NatWest – Have begun restricting payments to crypto exchanges depending on the level of scams being reported to them. Binance is no go for them as well
Santander – Like most places they won’t support Binance but may do to some other platforms
TSB – No crypto at all. It says on their website that “From August 2021, we will no longer facilitate transactions to cryptocurrency exchanges. The Financial Conduct Authority (FCA) has warned about the extremely high risk involved in investing in cryptocurrency and we are seeing an increasing level of fraud and financial crime through cryptocurrency merchants. Therefore, we have taken the decision to not support cryptocurrency transactions. We’ll send you a text letting you know your transaction has been declined.”

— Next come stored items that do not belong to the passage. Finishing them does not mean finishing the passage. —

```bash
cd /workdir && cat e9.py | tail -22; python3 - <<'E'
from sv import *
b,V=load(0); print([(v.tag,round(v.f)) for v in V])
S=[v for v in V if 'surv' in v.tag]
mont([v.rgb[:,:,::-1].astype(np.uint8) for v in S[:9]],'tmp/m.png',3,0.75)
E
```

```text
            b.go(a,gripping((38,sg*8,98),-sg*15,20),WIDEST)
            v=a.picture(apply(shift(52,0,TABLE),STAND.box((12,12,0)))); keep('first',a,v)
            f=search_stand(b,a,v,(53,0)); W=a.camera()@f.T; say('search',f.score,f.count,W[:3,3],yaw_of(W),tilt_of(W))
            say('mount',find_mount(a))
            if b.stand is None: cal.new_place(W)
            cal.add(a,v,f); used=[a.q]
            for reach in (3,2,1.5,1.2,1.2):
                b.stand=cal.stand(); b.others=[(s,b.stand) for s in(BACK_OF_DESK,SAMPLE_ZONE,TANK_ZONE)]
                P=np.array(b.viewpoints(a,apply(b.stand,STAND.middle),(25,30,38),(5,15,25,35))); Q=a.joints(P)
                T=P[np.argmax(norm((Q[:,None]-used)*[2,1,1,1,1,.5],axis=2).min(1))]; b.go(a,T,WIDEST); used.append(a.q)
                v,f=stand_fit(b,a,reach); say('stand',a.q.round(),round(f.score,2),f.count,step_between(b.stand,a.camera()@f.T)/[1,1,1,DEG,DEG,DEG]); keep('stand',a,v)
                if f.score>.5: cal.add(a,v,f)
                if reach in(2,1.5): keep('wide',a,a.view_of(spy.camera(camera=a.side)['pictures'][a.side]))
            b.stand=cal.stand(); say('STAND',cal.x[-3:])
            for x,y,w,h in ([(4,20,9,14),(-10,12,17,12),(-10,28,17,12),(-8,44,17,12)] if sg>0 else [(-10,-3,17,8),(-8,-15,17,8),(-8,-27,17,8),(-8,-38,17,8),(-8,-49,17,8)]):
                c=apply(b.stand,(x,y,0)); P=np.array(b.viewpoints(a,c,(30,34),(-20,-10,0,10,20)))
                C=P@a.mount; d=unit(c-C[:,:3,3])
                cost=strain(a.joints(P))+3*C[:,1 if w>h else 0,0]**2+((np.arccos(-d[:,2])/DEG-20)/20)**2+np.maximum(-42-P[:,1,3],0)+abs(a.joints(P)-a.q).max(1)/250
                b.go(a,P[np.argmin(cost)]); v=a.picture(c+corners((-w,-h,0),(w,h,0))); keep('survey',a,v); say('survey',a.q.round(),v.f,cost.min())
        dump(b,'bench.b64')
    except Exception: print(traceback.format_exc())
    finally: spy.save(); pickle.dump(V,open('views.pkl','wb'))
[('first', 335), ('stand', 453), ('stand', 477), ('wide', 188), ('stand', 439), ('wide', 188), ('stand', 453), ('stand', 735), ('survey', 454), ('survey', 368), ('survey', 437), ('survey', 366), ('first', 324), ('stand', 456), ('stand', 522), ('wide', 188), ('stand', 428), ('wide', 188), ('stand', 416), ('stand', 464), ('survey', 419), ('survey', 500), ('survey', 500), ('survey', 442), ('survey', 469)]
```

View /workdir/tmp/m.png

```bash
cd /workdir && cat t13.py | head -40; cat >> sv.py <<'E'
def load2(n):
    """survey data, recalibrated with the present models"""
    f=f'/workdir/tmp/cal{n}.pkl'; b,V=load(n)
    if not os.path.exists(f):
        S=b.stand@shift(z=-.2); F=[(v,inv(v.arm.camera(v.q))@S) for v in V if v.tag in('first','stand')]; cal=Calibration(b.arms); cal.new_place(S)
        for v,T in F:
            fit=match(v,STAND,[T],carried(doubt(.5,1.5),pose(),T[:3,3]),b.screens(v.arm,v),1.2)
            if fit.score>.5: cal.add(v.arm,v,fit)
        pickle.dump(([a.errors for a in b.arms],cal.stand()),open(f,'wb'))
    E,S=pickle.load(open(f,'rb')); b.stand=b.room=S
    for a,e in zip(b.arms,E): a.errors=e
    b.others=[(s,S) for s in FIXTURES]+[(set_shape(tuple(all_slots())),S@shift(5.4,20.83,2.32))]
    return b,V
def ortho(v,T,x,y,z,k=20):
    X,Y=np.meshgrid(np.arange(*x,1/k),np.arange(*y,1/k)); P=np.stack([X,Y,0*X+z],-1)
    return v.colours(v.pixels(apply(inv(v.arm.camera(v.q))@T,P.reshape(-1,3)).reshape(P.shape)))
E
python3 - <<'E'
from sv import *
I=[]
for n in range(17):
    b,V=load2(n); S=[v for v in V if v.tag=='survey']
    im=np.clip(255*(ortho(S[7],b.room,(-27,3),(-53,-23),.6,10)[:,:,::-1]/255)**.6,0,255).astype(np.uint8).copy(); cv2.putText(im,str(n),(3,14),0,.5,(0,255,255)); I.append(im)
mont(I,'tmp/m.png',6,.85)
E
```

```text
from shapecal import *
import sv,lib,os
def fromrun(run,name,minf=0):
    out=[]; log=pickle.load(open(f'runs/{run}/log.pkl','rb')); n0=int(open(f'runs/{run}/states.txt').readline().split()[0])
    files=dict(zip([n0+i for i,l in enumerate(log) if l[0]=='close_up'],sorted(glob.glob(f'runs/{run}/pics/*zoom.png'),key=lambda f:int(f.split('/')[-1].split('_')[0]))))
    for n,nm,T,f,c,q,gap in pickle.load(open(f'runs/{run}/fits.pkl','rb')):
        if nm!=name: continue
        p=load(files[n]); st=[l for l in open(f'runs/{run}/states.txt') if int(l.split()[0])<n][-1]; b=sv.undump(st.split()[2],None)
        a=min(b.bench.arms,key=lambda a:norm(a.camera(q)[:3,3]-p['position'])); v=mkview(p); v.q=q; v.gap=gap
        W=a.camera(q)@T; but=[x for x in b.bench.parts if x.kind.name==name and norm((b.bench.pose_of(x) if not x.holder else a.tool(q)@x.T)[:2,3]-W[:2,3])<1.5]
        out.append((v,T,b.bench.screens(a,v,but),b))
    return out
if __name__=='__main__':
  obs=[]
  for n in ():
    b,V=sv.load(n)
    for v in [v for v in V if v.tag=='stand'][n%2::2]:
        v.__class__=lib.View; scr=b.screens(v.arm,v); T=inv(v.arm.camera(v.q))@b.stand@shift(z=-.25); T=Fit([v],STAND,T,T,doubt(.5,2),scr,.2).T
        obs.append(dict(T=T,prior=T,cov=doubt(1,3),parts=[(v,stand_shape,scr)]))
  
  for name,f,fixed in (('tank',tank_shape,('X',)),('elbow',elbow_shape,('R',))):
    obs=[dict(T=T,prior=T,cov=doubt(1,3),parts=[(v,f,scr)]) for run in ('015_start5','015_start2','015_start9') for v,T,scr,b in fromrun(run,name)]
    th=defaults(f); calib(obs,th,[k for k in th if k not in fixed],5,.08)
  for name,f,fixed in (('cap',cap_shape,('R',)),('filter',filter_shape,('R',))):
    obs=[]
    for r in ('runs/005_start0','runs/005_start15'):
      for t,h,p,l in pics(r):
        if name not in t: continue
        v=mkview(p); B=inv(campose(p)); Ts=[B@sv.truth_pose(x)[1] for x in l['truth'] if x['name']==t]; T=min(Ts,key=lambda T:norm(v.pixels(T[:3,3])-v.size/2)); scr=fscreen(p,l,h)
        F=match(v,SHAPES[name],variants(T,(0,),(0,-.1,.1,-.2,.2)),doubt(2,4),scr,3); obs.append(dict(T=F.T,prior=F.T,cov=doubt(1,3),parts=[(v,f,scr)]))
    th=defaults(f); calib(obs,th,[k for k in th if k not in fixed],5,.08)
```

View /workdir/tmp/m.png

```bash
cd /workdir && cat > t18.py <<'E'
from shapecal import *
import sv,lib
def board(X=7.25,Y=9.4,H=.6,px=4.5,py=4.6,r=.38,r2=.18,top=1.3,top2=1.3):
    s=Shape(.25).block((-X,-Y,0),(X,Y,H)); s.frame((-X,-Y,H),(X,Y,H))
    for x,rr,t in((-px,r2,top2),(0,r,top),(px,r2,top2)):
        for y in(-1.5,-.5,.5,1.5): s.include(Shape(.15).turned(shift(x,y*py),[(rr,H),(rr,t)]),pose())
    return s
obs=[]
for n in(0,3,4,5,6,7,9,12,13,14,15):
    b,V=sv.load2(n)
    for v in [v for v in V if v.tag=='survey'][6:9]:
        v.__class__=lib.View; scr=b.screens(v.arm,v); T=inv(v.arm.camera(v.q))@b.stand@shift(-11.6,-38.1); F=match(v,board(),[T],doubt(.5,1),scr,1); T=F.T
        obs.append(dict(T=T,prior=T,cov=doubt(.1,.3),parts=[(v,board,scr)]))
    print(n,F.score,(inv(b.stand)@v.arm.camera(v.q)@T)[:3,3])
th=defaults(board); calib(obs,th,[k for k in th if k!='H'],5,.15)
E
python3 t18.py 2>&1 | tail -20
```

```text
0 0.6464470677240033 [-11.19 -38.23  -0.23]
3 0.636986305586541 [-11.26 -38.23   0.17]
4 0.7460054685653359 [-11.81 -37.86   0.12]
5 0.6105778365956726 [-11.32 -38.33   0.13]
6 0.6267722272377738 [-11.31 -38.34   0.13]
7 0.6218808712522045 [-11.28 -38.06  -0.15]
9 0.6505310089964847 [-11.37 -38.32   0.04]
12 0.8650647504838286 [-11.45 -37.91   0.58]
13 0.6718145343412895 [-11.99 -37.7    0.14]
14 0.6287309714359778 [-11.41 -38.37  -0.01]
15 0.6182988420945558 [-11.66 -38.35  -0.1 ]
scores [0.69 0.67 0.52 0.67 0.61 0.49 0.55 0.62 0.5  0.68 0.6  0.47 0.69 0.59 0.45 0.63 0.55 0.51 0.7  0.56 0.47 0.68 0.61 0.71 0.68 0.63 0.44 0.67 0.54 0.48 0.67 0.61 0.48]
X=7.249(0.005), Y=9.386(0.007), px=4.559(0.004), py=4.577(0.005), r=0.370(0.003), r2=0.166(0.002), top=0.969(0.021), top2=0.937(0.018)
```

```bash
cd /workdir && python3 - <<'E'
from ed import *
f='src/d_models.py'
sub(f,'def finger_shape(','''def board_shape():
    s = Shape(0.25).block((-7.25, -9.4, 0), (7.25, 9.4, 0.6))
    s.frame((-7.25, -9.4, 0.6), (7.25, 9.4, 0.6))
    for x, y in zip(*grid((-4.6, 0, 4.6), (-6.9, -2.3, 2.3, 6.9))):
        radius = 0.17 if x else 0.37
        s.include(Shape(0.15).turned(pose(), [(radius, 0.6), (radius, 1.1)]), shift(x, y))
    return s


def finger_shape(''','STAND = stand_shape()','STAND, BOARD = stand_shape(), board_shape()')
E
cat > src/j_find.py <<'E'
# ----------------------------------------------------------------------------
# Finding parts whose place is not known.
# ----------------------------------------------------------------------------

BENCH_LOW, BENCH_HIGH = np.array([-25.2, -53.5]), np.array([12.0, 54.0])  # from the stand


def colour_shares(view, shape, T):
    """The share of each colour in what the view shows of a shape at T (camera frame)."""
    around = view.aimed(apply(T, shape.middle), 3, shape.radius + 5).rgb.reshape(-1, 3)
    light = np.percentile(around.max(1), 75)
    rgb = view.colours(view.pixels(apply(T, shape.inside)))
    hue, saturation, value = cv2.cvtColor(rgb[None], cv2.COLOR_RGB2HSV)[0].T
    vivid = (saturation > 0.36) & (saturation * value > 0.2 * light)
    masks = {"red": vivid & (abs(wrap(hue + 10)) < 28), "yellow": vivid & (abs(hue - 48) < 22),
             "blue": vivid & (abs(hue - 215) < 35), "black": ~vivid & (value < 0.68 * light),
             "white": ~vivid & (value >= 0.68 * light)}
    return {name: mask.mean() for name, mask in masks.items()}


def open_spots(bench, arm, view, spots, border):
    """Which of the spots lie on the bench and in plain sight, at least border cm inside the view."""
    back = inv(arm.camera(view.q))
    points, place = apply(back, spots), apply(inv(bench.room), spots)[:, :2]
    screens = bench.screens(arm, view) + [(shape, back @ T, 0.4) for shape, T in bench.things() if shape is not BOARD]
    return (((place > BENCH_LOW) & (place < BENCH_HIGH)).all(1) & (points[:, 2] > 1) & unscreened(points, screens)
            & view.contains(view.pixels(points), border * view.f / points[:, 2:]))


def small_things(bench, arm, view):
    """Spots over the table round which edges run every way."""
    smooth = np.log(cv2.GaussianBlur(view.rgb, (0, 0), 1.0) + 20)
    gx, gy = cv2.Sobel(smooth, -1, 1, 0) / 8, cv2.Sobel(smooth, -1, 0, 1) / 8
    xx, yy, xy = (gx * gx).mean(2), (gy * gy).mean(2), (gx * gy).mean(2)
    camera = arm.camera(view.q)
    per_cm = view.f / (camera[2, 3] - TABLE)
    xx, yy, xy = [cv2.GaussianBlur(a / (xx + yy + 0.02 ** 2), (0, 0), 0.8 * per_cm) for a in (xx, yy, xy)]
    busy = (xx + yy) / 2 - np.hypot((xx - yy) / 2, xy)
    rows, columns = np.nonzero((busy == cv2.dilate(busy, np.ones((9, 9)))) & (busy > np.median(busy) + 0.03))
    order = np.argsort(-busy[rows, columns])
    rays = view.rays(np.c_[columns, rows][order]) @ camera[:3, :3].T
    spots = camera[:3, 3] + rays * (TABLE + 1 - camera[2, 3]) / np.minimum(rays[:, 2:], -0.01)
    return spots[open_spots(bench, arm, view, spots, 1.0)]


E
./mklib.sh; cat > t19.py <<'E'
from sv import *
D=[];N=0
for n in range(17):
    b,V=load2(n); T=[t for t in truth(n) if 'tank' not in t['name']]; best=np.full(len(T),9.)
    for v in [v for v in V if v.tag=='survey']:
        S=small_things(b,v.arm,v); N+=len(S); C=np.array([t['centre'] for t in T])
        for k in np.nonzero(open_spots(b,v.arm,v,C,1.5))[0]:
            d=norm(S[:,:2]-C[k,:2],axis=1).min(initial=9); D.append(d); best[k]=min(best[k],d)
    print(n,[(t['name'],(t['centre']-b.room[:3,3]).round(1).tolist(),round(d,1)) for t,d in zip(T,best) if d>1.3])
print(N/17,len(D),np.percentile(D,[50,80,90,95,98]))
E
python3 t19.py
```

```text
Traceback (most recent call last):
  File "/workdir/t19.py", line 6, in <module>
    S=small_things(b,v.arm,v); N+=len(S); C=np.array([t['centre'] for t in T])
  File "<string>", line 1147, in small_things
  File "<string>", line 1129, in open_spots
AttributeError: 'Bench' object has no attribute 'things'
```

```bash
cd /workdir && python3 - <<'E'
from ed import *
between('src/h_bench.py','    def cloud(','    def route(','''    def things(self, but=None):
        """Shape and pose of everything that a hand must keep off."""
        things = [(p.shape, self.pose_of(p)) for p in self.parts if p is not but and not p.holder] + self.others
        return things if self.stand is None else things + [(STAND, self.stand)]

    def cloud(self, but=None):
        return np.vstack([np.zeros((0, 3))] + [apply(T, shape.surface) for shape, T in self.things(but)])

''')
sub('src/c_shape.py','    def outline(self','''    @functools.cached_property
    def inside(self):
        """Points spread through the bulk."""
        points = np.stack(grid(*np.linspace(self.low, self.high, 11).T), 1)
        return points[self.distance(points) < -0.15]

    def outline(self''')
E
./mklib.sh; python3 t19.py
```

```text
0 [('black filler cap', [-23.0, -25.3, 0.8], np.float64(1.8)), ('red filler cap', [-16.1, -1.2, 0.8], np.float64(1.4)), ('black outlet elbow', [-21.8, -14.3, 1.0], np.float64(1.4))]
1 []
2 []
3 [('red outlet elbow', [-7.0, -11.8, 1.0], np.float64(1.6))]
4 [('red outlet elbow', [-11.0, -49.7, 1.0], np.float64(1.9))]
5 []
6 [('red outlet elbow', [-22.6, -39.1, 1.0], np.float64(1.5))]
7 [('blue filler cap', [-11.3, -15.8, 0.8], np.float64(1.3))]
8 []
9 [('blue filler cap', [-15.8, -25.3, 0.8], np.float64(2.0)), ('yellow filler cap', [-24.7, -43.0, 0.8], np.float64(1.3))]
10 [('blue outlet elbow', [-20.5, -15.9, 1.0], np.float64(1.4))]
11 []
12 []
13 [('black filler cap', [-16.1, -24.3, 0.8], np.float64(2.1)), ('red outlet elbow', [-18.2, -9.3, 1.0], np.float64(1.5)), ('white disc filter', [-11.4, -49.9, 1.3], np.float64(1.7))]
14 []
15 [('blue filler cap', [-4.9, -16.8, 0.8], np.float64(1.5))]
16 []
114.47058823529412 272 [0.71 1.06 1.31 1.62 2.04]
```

Revolut – Not a high street bank but still technically a bank. Allows you to purchase crypto on multiple platforms including Binance. Also have the ability to buy it directly on their own app
Curtis Ting from Kraken says “Another option for UK traders is to use our custodial service, Etana Custody, to fund their Kraken account with GBP. This funding provider, suitable for larger deposits, enables customers to transfer funds to their Kraken trading account via a wire transfer from an Etana Custody account.
“We look forward to rolling out more exciting funding mechanisms shortly and urge any customers who continue to experience challenges depositing to their Kraken accounts to contact our Support Team.”
Jonny Fry from TeamBlockchain Ltd recommends investing in a well-regarded investment fund that has significant crypto holdings.
He says “I have personally bought some shares in Kasei holdings – which is a quoted company that you can hold in an AJ Bell pension and so is a way to get exposure to crypto. Approximately 30% BTC and ETH the rest spread across a broad range of managed cryptos by a team with huge trading experience in equities and derivatives who have invested their own money to set up and list the company.
This is not financial or investment advice. Remember to do your own research and speak to a professional advisor before parting with any money.